Evolutively, the human being has shown an important tendency to retain in memory more clearly information related to emotions intense as fear or anger, to the detriment of other more neutral data, not so useful in the pursuit of their own survival.

At present, although the context has changed, it seems a common practice in people who have a functioning of low self-esteem, depresogenic or characterized by multiple concerns, the presence of a cognitive-attentional bias that leads them to remember much more significantly the pessimistic, unpleasant or negative aspects of day to day.

A scientifically proven conclusion in recent research conducted at the American University of Kentucky (2012) and other publications in specific journals such as Emotion (2014) Personality and Individual Differences (2012) or Journal of Applied Sport Psychology (2014) confirm the link between the practice of daily gratitude and an increase in the level of self-esteem .

Thus, according to these findings, a strategy to be applied on a day-to-day basis may consist of starting a personal gratitude diary where the signs of gratitude expressed towards oneself and / or addressed to others are recorded.

  • Related article: "60 phrases of thanks and gratitude to thank"

5. Eliminate the "always", "never", "everything", "nothing"

Aaron Beck proposed in the seventies a model of its own which exposed, among other fundamentals, the cognitive biases that occur in depressive disorders, the so-called cognitive distortions. These are included in a list of distorted ideas, among which "dichotomous thinking" and "shoulds" stand out.

In the first case, the events that happen they are valued in an extreme way, without nuances , as for example: «My friend has not called me, nobody loves me». In the second, the subject has rigid rules and excessively demanding on how should happen what happens, for example: "I have a remarkable in the examination and should have reached the excellent, I am useless."
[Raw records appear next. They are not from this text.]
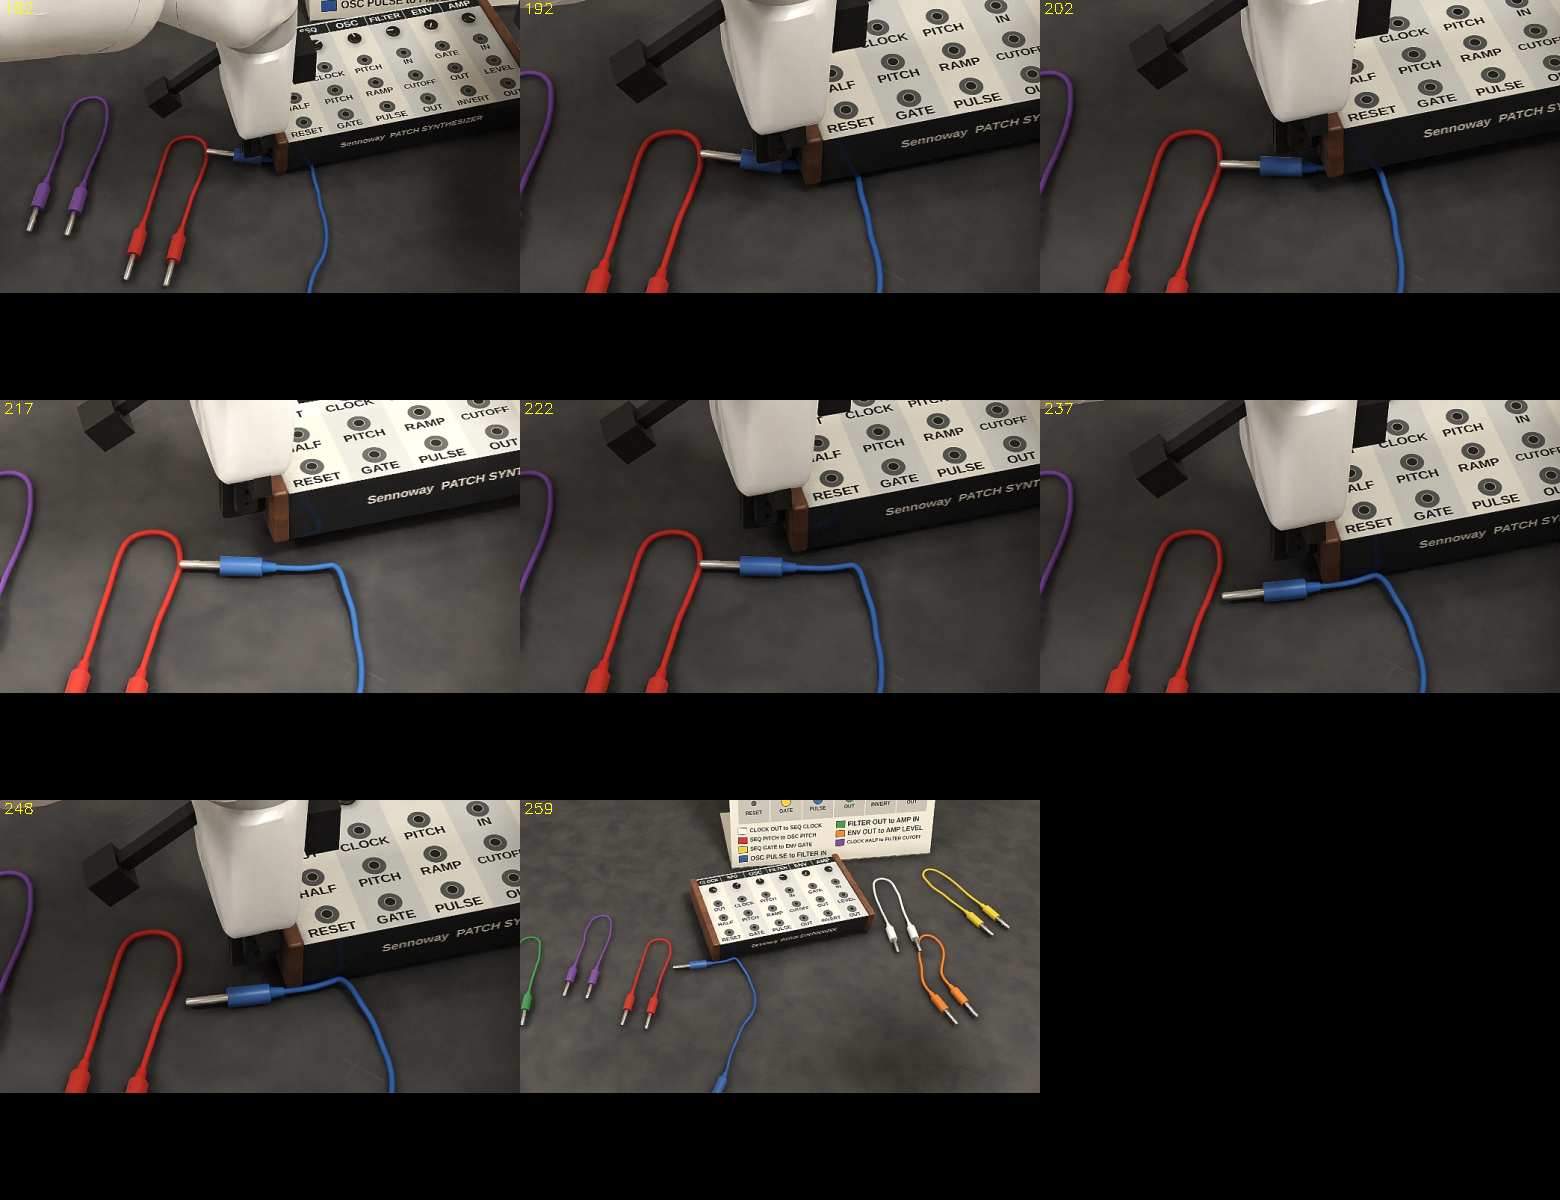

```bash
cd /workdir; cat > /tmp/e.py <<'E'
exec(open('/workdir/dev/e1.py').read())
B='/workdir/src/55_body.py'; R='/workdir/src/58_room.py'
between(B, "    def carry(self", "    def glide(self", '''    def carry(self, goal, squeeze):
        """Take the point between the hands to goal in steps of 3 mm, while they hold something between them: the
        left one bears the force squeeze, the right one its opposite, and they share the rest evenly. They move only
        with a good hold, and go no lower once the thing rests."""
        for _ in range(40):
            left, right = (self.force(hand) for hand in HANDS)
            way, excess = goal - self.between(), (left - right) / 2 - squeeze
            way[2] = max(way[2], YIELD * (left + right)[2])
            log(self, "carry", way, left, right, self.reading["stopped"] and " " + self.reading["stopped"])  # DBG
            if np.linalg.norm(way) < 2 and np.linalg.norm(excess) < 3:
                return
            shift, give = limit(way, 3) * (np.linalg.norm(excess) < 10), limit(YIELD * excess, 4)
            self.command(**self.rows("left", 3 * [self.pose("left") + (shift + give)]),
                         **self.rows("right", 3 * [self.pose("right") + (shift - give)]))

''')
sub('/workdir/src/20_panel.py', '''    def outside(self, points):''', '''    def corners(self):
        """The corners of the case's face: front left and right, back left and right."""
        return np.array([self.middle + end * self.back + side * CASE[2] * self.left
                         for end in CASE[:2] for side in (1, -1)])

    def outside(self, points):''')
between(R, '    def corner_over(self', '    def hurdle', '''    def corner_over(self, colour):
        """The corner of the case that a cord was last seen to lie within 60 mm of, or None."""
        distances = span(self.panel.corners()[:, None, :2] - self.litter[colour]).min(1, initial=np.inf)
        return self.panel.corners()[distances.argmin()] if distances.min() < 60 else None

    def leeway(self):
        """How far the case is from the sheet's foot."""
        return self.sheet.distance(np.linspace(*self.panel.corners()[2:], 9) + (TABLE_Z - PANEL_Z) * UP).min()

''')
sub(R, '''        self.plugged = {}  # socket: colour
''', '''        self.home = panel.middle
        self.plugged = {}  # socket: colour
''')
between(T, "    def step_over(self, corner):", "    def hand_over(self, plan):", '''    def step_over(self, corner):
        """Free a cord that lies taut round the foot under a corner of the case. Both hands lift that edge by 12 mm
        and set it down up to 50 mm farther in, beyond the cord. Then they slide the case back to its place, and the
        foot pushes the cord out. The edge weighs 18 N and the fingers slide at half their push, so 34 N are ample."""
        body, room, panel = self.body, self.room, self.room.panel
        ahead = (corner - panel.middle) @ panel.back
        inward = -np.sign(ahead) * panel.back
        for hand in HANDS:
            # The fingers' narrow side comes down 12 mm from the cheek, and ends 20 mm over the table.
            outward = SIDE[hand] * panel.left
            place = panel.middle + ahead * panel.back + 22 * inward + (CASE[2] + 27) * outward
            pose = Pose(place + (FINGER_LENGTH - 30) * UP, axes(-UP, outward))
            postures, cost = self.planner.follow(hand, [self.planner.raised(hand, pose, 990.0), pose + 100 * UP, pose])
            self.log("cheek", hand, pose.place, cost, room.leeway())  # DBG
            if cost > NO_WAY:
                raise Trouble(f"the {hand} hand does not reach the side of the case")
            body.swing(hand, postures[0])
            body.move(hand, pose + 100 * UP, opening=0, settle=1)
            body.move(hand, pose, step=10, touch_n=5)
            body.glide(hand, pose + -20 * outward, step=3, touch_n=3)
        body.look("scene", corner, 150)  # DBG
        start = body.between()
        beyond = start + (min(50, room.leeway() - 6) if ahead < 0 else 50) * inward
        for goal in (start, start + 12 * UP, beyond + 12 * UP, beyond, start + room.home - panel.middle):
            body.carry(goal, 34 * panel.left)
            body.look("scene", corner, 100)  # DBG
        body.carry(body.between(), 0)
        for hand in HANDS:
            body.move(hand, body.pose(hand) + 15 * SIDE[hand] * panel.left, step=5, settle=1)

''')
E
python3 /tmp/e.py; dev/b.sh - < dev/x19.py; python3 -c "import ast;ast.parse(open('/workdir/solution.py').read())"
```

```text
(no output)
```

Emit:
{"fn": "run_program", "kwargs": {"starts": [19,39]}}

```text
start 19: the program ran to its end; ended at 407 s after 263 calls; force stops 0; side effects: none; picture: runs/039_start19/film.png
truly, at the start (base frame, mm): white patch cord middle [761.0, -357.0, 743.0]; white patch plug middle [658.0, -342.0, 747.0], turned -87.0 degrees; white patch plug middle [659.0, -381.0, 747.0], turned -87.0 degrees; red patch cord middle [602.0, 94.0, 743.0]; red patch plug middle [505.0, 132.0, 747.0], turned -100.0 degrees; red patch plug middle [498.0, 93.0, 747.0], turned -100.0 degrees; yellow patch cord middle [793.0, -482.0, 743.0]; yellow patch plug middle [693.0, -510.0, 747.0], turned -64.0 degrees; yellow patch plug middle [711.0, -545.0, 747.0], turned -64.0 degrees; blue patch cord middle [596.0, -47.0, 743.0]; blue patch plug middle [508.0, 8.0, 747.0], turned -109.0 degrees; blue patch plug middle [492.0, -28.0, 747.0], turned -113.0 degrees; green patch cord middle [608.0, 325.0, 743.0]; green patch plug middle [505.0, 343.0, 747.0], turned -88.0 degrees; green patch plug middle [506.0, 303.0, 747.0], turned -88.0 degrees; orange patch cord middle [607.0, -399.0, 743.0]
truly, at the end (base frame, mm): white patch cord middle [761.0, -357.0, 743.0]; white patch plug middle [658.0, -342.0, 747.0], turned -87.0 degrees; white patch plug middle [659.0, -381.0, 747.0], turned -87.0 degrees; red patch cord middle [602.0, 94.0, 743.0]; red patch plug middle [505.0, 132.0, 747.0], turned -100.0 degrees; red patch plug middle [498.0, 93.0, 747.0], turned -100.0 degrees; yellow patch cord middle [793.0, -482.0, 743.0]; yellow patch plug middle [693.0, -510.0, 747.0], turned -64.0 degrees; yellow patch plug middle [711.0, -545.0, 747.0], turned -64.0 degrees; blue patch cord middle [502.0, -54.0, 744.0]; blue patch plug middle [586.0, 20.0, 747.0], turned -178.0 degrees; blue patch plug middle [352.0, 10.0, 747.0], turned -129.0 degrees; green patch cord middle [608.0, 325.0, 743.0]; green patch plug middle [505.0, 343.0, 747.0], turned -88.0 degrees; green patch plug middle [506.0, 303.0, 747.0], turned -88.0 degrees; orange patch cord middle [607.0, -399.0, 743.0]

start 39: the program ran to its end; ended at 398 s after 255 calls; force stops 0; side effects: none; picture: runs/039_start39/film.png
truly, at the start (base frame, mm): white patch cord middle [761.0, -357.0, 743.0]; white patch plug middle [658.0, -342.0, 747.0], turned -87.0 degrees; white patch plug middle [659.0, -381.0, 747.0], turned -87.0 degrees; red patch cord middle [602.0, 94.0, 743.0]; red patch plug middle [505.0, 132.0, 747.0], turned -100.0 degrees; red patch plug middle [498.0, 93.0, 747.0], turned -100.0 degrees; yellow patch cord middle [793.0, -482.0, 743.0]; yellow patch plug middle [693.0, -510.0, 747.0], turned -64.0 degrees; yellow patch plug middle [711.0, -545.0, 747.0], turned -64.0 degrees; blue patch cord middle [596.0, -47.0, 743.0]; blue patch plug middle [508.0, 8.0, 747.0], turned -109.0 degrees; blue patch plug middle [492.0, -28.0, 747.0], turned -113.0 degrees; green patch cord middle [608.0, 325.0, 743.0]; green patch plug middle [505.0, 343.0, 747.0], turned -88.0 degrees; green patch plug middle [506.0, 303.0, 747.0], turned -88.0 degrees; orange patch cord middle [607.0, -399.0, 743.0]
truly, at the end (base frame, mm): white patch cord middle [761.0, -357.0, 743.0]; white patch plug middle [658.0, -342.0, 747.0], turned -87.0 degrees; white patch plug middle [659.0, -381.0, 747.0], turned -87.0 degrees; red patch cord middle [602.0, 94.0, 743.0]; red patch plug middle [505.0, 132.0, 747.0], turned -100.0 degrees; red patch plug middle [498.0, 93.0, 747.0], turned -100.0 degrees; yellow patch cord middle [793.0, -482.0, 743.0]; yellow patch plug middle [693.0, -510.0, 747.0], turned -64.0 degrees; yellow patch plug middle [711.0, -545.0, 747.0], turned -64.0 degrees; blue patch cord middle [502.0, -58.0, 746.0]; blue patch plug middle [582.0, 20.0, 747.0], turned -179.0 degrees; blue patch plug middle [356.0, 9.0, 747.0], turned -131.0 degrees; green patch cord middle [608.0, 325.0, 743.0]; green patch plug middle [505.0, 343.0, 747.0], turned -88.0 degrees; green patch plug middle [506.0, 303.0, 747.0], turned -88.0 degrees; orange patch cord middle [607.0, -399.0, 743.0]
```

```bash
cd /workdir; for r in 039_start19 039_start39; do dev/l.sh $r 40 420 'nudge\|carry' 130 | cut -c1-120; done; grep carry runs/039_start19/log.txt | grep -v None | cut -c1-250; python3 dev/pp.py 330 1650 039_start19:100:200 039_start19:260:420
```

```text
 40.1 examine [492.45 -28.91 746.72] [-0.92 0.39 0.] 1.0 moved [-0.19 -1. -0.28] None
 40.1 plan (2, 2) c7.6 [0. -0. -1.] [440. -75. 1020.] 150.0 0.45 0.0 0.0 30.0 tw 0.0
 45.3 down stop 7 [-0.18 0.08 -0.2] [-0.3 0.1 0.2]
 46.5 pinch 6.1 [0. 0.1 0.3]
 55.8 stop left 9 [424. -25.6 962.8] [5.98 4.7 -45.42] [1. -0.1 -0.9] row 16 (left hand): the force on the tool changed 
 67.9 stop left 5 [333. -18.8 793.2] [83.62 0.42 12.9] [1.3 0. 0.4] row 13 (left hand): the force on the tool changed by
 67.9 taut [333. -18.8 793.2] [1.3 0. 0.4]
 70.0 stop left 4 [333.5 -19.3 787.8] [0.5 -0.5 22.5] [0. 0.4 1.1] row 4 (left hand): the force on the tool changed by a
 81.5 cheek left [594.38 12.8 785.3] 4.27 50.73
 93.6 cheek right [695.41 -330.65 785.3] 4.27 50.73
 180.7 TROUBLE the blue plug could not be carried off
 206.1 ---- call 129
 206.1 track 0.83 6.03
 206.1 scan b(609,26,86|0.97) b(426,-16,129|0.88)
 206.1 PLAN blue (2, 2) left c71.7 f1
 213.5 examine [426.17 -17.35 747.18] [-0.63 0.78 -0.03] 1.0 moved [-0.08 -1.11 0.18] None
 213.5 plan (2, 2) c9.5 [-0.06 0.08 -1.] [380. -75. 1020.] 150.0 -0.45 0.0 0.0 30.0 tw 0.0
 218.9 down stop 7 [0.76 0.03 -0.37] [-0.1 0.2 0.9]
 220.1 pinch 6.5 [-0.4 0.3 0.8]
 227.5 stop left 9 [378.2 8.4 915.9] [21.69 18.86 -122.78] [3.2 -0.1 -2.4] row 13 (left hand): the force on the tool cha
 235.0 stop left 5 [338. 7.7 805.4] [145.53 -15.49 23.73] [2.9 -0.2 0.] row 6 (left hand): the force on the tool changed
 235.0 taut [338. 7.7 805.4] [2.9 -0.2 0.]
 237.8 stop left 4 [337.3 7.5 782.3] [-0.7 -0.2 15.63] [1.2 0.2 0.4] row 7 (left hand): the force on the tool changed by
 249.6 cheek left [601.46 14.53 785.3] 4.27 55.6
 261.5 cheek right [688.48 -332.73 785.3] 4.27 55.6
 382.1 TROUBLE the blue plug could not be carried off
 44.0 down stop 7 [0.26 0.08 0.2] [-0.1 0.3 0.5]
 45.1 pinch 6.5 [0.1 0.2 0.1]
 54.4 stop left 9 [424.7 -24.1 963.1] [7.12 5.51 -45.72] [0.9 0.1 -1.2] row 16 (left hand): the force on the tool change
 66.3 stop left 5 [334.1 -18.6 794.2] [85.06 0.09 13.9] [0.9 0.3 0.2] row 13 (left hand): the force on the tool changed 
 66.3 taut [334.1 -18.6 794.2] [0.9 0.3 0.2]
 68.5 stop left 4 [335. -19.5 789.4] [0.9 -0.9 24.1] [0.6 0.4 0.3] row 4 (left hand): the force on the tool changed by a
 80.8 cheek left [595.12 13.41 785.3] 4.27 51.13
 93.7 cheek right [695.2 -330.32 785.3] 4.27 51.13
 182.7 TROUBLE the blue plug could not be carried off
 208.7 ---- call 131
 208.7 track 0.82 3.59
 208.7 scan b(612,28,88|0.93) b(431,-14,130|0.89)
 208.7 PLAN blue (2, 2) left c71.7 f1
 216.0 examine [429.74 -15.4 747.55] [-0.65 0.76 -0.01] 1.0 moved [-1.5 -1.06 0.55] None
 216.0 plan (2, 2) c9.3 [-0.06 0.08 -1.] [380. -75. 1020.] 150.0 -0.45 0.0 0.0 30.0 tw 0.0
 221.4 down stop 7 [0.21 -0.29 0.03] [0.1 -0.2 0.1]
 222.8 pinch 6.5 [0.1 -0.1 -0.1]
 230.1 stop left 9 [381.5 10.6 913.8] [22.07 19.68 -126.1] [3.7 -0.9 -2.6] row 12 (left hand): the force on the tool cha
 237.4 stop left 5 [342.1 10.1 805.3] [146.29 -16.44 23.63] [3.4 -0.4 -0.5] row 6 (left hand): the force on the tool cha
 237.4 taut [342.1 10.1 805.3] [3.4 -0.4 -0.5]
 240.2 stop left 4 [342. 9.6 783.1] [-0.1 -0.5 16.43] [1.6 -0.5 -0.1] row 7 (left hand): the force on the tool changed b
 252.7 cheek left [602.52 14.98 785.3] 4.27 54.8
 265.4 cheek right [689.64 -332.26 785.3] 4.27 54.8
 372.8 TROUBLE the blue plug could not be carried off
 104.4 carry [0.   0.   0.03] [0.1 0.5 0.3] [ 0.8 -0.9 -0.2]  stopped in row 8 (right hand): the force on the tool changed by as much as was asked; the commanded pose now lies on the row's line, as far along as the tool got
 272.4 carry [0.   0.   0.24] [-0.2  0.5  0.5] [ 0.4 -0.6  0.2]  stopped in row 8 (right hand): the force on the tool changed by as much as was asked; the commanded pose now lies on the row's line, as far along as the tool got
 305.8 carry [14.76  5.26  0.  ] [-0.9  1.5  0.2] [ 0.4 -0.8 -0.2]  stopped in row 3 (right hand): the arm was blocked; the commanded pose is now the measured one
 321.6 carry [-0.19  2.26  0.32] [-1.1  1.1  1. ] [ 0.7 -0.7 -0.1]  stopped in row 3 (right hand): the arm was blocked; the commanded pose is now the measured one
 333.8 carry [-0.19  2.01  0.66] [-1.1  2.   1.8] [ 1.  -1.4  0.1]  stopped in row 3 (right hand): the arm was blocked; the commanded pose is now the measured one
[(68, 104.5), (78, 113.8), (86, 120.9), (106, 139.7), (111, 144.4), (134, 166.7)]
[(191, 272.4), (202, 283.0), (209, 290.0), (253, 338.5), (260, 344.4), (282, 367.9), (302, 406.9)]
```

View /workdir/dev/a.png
Usually, these types of thoughts are not objectively grounded and do not adjust to reality, so it is recommended to question these types of beliefs and emotional work enhancing self-acceptance and decreasing self-demand (which tends to diminish the quality of one's personal image).

Thus, the ultimate goal is to modify and replace this type of ideas with more rational, logical and less catastrophic ones.

6. Do nice activities regularly

At the biochemical level, the substances that are secreted in greater proportion when the individual performs activities that are interesting, motivating and have a rewarding effect are adrenaline, endorphins (hormones both that modulate the mood) and serotonin (neurotransmitter involved in sexual processes, sleep and emotional response).

Therefore, it can be highly recommended to develop a small list of pleasant activities of different nature which can be practiced daily: individual activities (a foam bath), in company (a dinner with friends), enrichment activities according to personal concerns (start a language course), self-care activities (wear a garment of the preferred color) etc.

In most cases, it is not a matter of thinking about occupations of complex realization, but of small actions that act as "a pleasant caprice" and that therefore enhance one's well-being.

Bibliographic references:

  • Baron R. and Byrne, D. (1998): Social Psychology. Madrid: Ed. Pearson.
  • Hemmi, M (2013) Do you dare to dream? Barcelona: Ed. Paidós.
  • Labrador, F. J., Cruzado, J.A. and Muñoz, M. (1998): Manual of modification techniques and behavior therapy. Madrid: Editorial Pyramid.
  • Méndez Carrillo, F., Olivares R., J. and Moreno G., P. (1999): Behavior Modification Techniques. 2nd Edition. Madrid: New Library Editorial.
  • Quiceno, Japcy Margarita, & Vinaccia, Stefano. (2014). Quality of life in adolescents: analysis from personal strengths and negative emotions. Psychological therapy, 32 (3), 185-200.
  • Toepfer, S.M., Cichy, K., & Peters, P. (2012). Letters of gratitude: Further evidence for author benefits. Journal of Happiness Studies, 13 (1), 187-201.

10 Tips for Improving Self Esteem (April 2024).